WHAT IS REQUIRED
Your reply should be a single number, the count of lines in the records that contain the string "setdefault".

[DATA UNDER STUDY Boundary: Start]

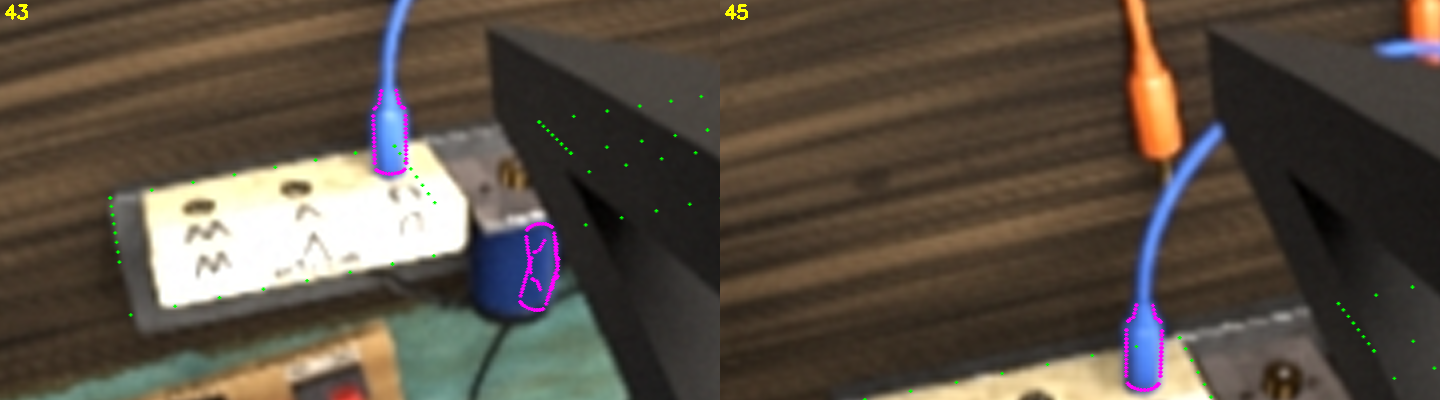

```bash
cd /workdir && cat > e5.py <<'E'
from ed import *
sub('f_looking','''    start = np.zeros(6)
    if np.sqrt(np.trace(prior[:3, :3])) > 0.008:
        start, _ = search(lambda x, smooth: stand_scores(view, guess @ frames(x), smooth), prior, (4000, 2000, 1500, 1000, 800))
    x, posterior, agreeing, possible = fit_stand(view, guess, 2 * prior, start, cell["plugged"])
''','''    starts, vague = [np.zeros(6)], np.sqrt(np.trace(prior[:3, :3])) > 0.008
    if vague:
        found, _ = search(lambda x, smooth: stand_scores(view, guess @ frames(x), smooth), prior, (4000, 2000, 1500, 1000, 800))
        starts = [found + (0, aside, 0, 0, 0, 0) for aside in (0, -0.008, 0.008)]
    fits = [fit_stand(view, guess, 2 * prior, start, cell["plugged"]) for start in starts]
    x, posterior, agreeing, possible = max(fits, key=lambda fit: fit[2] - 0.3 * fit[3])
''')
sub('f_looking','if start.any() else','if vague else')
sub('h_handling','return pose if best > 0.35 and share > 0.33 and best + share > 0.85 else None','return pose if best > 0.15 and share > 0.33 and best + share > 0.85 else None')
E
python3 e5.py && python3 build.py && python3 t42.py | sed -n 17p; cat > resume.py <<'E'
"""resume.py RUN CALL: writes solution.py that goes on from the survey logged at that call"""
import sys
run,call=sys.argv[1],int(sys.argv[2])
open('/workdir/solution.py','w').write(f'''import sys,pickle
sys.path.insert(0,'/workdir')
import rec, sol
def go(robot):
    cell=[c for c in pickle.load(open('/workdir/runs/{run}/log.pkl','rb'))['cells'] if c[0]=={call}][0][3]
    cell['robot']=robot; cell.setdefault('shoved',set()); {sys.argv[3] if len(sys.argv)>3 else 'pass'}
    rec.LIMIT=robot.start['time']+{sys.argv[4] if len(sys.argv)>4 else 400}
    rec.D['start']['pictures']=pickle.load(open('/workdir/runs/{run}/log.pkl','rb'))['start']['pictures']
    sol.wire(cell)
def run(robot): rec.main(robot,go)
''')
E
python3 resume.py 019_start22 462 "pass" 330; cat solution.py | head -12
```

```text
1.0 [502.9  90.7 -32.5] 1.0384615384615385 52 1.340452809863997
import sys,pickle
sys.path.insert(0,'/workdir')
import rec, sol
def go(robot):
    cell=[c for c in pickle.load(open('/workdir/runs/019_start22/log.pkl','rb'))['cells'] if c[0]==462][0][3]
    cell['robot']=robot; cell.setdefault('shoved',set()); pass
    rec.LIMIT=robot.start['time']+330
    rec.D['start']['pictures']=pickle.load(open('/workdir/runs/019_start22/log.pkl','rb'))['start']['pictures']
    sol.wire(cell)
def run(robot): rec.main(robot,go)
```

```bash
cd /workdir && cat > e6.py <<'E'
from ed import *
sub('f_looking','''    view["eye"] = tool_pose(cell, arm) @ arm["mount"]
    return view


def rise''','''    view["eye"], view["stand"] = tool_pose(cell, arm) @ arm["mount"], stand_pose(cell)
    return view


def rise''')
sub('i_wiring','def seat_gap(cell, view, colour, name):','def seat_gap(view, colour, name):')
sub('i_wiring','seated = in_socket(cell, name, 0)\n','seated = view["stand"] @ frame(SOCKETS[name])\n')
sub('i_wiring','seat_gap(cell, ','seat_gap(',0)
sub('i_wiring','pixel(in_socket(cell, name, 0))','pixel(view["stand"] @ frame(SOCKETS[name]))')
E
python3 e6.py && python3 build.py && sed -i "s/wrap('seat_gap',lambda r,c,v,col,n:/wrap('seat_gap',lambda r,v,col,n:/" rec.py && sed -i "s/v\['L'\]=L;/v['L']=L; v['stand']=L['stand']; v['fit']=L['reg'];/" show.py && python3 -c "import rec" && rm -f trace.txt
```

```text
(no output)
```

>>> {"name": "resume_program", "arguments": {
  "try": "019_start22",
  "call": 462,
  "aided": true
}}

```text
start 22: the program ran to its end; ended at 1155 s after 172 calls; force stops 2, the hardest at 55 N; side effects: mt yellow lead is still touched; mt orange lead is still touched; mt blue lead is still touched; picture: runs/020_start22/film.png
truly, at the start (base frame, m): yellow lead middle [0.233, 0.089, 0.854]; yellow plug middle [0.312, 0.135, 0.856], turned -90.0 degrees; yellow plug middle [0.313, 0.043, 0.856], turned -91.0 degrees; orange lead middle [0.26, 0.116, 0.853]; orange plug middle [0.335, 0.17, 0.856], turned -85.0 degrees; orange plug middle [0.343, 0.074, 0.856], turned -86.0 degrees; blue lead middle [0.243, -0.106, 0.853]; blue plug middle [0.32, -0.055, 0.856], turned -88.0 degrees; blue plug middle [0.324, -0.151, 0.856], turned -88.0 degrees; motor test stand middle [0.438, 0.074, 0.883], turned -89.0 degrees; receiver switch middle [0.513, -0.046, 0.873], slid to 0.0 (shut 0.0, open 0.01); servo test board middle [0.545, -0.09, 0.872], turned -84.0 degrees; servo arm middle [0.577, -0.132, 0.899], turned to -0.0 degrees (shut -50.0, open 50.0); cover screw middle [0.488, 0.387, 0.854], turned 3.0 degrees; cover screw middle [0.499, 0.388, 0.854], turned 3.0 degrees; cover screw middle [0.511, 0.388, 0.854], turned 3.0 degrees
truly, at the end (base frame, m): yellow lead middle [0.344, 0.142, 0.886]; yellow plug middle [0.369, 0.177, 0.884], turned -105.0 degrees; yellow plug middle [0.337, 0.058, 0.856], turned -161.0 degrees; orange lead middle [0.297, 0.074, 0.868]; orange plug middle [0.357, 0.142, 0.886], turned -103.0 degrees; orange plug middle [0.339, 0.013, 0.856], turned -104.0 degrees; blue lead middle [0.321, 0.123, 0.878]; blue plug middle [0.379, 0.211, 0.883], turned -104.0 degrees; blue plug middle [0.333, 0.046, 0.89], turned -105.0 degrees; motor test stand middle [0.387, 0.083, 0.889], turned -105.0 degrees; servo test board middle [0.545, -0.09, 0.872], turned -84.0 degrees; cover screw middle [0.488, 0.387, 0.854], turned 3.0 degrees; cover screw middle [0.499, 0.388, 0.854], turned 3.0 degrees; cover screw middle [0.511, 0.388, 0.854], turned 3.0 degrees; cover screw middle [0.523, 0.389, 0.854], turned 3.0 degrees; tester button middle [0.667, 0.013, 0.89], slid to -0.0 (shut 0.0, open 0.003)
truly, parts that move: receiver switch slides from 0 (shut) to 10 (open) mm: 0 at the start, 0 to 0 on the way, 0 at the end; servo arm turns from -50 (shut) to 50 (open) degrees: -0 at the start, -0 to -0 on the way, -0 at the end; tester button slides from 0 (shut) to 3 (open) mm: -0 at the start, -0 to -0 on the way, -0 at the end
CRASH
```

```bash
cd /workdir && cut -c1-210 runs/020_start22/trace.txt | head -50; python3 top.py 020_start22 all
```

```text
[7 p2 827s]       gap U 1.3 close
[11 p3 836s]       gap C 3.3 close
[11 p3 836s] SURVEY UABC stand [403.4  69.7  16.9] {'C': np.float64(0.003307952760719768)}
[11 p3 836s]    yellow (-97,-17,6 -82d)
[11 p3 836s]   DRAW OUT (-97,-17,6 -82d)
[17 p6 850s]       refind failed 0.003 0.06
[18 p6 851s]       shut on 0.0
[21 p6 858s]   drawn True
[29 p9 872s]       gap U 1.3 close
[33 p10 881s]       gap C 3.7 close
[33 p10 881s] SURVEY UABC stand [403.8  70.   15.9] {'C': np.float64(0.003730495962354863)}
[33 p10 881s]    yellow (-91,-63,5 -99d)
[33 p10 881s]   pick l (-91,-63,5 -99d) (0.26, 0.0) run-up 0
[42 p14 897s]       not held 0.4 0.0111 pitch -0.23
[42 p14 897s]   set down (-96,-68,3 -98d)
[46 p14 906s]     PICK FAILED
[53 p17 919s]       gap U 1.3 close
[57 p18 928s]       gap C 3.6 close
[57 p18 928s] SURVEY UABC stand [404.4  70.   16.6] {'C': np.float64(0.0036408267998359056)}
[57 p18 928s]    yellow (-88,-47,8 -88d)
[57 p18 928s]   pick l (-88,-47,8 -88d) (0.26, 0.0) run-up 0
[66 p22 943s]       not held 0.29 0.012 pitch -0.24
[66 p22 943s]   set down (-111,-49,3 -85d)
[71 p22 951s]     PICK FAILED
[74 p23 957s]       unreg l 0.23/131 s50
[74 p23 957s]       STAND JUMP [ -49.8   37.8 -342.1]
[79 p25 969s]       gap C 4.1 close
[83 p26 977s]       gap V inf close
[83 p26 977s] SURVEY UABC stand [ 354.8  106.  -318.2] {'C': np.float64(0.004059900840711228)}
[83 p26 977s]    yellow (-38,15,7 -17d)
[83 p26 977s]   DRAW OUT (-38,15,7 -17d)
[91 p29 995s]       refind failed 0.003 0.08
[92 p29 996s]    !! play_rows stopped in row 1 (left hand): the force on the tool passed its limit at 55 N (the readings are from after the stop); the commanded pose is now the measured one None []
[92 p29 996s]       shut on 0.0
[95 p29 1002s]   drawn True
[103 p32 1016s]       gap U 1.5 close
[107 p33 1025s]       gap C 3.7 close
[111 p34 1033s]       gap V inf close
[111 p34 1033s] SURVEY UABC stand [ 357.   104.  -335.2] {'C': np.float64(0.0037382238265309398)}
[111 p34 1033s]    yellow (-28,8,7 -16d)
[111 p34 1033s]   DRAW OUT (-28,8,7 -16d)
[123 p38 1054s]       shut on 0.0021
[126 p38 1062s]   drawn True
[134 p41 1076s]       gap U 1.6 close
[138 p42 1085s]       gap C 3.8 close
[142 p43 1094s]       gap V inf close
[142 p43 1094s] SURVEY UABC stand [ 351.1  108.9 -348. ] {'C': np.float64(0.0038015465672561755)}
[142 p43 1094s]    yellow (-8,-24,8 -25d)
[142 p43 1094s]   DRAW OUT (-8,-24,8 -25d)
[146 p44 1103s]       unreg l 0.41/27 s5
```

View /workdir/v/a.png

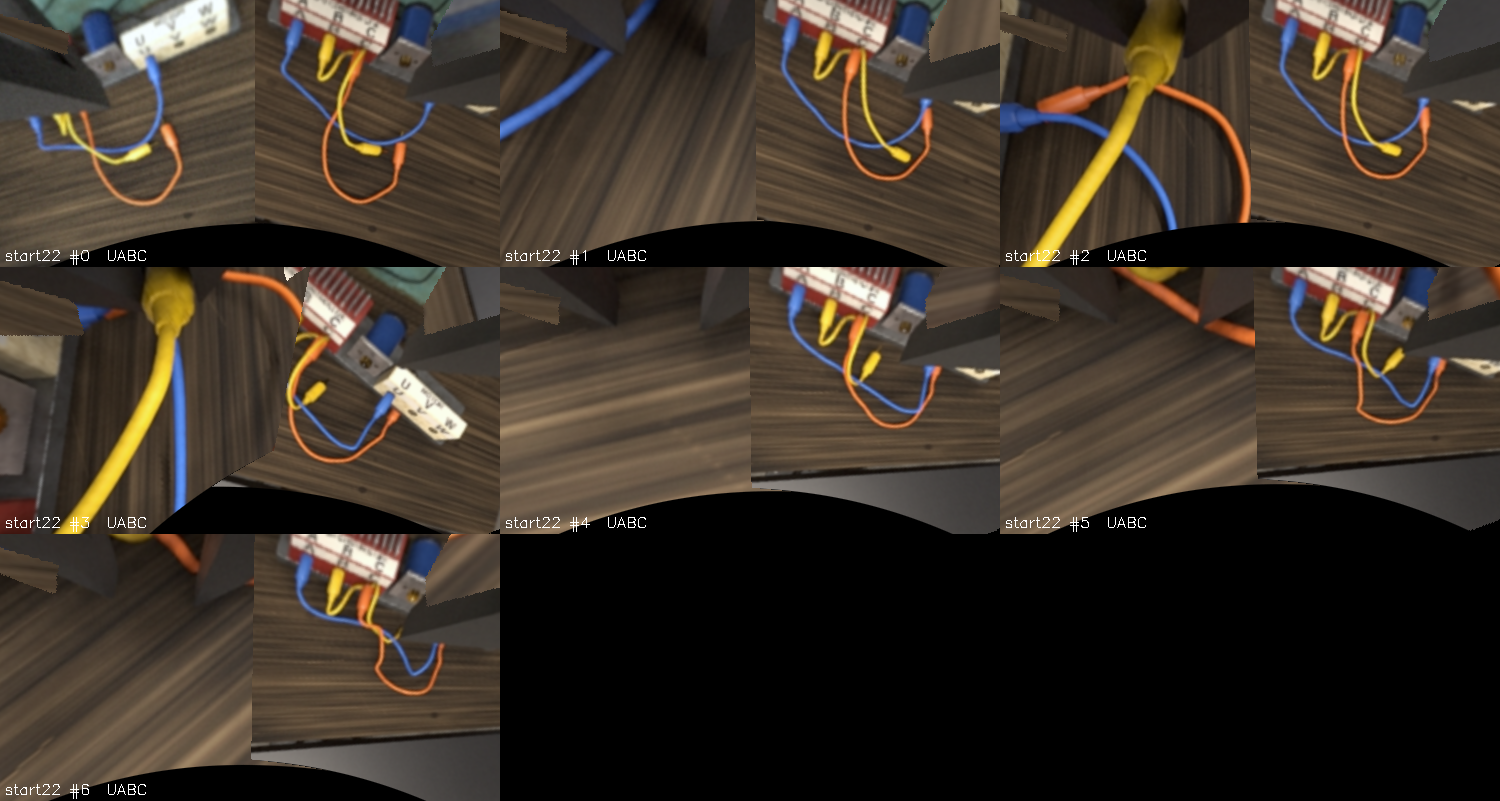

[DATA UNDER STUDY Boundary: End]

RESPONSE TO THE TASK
2